This talk will teach you to finally integrate Django and Elasticsearch "like it's 2019".
Elasticsearch is a great addition to the Django developer's toolkit: it supports performant complex full-text queries and filters on huge datasets, where traditional relational database-only solutions fall short. But integrating Django with Elasticsearch usually is a pain: you need logic to keep database tables and Elasticsearch indexes in sync. Since data is stored in two places, it can become out-of-sync if care is not taken. Dirty index data will generate wrong search results, defeating the purpose of the integration.

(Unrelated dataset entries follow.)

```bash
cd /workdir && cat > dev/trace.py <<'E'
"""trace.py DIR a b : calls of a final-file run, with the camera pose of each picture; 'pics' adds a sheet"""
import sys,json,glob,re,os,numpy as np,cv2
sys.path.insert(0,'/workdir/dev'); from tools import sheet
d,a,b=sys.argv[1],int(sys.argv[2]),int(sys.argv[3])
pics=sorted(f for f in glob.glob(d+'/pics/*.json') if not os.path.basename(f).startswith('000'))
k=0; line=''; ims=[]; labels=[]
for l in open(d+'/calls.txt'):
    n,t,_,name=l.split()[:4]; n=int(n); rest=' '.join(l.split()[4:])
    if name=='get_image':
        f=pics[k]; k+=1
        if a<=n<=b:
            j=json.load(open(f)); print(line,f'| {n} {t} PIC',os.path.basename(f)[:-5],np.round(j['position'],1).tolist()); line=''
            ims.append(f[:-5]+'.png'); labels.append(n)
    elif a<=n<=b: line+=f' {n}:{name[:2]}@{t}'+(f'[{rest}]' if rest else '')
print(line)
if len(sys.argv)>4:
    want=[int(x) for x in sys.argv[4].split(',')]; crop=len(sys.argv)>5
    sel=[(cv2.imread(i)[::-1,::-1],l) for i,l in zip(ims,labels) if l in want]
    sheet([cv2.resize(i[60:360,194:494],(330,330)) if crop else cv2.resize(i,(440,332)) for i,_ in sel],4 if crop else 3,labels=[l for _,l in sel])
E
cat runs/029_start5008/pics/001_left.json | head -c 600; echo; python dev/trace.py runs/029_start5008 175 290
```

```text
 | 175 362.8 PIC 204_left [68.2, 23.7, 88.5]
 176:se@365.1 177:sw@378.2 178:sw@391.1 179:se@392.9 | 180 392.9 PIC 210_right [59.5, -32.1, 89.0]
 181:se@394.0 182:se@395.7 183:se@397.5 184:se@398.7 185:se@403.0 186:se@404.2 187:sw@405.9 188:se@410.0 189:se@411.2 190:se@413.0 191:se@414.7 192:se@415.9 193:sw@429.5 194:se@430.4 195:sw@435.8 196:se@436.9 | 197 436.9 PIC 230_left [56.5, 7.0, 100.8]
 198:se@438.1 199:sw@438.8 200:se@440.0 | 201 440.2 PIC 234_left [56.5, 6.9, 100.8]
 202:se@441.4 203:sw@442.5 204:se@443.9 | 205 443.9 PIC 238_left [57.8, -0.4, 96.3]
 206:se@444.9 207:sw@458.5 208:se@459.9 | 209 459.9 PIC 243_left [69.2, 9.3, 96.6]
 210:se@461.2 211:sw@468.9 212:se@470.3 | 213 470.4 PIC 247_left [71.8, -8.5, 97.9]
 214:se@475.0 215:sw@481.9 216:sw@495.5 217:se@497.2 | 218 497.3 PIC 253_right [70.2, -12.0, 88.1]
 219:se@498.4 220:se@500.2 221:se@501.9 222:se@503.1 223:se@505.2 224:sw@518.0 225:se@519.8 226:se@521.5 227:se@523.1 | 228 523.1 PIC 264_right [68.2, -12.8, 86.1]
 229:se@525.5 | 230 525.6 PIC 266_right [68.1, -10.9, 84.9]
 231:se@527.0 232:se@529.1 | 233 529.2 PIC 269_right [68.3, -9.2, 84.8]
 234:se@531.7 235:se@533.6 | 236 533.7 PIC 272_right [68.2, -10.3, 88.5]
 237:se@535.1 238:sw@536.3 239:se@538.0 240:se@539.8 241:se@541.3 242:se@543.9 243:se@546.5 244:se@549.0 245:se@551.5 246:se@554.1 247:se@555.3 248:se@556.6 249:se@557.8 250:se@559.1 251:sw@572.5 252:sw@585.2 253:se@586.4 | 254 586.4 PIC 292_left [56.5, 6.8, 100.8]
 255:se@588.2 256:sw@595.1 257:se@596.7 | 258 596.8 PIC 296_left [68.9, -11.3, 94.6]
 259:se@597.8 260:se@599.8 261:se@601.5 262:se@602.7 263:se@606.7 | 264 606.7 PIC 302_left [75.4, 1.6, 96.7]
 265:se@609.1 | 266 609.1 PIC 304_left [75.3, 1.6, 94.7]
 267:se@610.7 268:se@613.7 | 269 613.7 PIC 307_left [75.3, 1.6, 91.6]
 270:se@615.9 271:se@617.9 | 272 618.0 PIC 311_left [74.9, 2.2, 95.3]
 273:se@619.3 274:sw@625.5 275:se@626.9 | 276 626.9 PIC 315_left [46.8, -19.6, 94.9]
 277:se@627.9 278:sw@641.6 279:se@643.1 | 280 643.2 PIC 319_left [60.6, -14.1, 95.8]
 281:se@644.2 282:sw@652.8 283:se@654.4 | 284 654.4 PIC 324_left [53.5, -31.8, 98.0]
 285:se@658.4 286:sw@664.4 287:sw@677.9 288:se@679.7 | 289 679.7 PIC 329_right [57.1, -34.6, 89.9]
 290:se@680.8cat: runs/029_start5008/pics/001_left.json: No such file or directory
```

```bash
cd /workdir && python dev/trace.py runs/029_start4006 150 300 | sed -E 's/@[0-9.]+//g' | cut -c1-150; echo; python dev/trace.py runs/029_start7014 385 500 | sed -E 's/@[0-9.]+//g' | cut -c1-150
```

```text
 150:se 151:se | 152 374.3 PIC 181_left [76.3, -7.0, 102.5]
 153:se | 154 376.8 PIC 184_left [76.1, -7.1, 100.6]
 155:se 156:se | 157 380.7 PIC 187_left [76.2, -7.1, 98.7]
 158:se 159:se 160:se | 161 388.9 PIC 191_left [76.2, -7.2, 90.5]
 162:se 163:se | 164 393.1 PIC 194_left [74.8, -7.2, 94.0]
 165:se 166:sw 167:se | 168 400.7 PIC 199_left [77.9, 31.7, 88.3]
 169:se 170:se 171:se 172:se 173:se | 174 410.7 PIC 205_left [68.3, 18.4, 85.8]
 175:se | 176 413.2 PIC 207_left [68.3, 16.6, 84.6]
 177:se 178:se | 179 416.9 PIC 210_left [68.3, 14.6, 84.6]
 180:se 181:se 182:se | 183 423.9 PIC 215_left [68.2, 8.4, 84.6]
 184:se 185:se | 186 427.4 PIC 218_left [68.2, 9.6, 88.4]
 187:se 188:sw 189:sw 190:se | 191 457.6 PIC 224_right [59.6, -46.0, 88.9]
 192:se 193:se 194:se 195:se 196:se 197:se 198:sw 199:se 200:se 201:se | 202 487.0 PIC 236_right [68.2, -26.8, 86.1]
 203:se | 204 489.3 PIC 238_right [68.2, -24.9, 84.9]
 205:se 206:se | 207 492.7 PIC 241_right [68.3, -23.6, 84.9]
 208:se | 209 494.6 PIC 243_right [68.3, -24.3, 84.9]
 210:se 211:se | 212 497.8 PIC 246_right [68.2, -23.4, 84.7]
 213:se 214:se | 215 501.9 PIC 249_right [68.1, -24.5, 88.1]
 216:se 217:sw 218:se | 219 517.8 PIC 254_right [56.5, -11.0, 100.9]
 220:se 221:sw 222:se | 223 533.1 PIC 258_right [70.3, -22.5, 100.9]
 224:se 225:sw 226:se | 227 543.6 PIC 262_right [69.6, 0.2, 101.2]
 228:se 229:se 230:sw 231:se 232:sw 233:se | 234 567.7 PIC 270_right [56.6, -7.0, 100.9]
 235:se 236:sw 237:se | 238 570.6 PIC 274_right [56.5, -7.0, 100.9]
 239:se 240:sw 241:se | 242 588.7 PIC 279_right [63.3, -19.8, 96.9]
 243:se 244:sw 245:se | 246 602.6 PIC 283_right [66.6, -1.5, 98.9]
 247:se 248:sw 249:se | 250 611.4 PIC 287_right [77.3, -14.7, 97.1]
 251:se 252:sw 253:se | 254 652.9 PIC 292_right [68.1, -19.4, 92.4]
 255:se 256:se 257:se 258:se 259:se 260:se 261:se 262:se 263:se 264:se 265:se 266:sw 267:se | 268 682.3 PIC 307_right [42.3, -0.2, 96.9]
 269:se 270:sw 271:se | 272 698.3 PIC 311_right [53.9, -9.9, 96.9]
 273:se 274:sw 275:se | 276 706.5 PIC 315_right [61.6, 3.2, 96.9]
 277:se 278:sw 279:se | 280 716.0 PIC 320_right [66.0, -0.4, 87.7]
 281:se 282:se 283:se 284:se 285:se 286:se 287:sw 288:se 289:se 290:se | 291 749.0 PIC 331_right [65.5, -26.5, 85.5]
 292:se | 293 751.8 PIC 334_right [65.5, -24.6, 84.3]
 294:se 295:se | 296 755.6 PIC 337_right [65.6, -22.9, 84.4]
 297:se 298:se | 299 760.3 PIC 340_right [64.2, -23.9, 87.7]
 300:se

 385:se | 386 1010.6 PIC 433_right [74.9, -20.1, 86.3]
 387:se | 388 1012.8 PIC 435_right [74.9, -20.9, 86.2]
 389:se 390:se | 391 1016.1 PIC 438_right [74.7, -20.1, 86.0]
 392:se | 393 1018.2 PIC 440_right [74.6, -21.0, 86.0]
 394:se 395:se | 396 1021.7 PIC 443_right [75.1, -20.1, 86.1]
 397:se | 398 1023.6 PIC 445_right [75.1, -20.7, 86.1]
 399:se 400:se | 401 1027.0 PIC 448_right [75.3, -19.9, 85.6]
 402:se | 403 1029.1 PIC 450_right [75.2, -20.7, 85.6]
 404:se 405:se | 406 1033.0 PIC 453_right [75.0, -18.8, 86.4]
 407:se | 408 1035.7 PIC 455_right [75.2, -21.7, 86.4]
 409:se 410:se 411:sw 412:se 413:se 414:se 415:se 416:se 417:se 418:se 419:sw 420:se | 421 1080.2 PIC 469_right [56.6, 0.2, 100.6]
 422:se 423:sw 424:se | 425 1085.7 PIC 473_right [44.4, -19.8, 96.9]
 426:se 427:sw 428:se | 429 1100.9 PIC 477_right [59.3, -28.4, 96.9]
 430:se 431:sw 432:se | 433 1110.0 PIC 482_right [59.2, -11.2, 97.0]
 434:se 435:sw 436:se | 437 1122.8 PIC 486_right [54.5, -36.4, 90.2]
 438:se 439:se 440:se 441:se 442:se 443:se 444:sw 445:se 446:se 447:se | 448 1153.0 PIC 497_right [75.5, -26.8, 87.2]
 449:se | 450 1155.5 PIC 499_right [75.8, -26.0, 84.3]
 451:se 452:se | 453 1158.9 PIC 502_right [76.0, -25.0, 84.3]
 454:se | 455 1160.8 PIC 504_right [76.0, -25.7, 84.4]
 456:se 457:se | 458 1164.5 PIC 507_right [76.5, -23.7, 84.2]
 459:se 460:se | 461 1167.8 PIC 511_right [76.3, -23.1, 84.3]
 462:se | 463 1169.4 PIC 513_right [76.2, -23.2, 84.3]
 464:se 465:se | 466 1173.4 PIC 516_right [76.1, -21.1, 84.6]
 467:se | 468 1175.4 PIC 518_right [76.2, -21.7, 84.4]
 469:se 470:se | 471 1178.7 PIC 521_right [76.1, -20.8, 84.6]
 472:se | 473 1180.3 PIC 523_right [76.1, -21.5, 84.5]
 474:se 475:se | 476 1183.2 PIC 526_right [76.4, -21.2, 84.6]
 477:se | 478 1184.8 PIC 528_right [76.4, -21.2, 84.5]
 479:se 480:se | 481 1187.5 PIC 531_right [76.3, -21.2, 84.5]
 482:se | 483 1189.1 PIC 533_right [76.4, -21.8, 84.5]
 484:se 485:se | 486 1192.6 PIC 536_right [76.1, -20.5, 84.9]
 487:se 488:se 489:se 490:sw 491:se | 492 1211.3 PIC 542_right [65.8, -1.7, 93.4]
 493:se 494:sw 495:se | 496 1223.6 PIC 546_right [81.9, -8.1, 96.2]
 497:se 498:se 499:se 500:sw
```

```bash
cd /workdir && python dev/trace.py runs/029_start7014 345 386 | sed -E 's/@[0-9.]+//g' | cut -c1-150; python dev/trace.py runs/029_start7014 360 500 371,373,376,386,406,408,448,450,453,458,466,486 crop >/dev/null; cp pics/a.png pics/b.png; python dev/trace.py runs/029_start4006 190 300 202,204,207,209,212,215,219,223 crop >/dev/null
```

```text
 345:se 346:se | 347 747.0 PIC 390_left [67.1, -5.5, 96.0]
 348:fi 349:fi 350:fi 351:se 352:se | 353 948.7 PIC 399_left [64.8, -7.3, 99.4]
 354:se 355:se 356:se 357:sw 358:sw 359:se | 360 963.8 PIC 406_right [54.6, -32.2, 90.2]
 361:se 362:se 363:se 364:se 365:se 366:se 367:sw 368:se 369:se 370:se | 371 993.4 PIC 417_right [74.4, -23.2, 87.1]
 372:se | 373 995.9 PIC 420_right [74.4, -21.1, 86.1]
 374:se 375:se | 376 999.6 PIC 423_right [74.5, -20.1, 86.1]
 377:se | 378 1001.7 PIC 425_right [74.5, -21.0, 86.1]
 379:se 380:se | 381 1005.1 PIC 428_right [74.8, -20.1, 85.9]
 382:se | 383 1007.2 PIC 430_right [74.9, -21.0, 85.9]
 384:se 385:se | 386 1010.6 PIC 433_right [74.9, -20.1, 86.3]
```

A new alternative is [django- zombodb](https://github.com/vintasoftware/django-zombodb), a Django app that uses a Postgres extension for syncing tables with Elasticsearch indexes at transaction time. With django-zombodb, developers can treat an ElasticSearch index just like an internal Postgres index. This means no code is needed to synchronize Postgres with Elasticsearch, you just need to run a Django migration that executes a CREATE INDEX in the database and you're done. Any new inserts, updates or deletes on that model will reflect on an Elasticsearch index at transaction time!
django-zombodb also offers a Pythonic/Djangonic API to make Elasticsearch queries over Django models using the ORM in a queryset-friendly way. Developers are able to compose Elasticsearch queries with regular ORM queries by just chaining queryset methods and composing Q-like objects. In this talk, you'll learn django-zombodb advantages over other solutions, how it works, how to use it, and even you can contribute to it.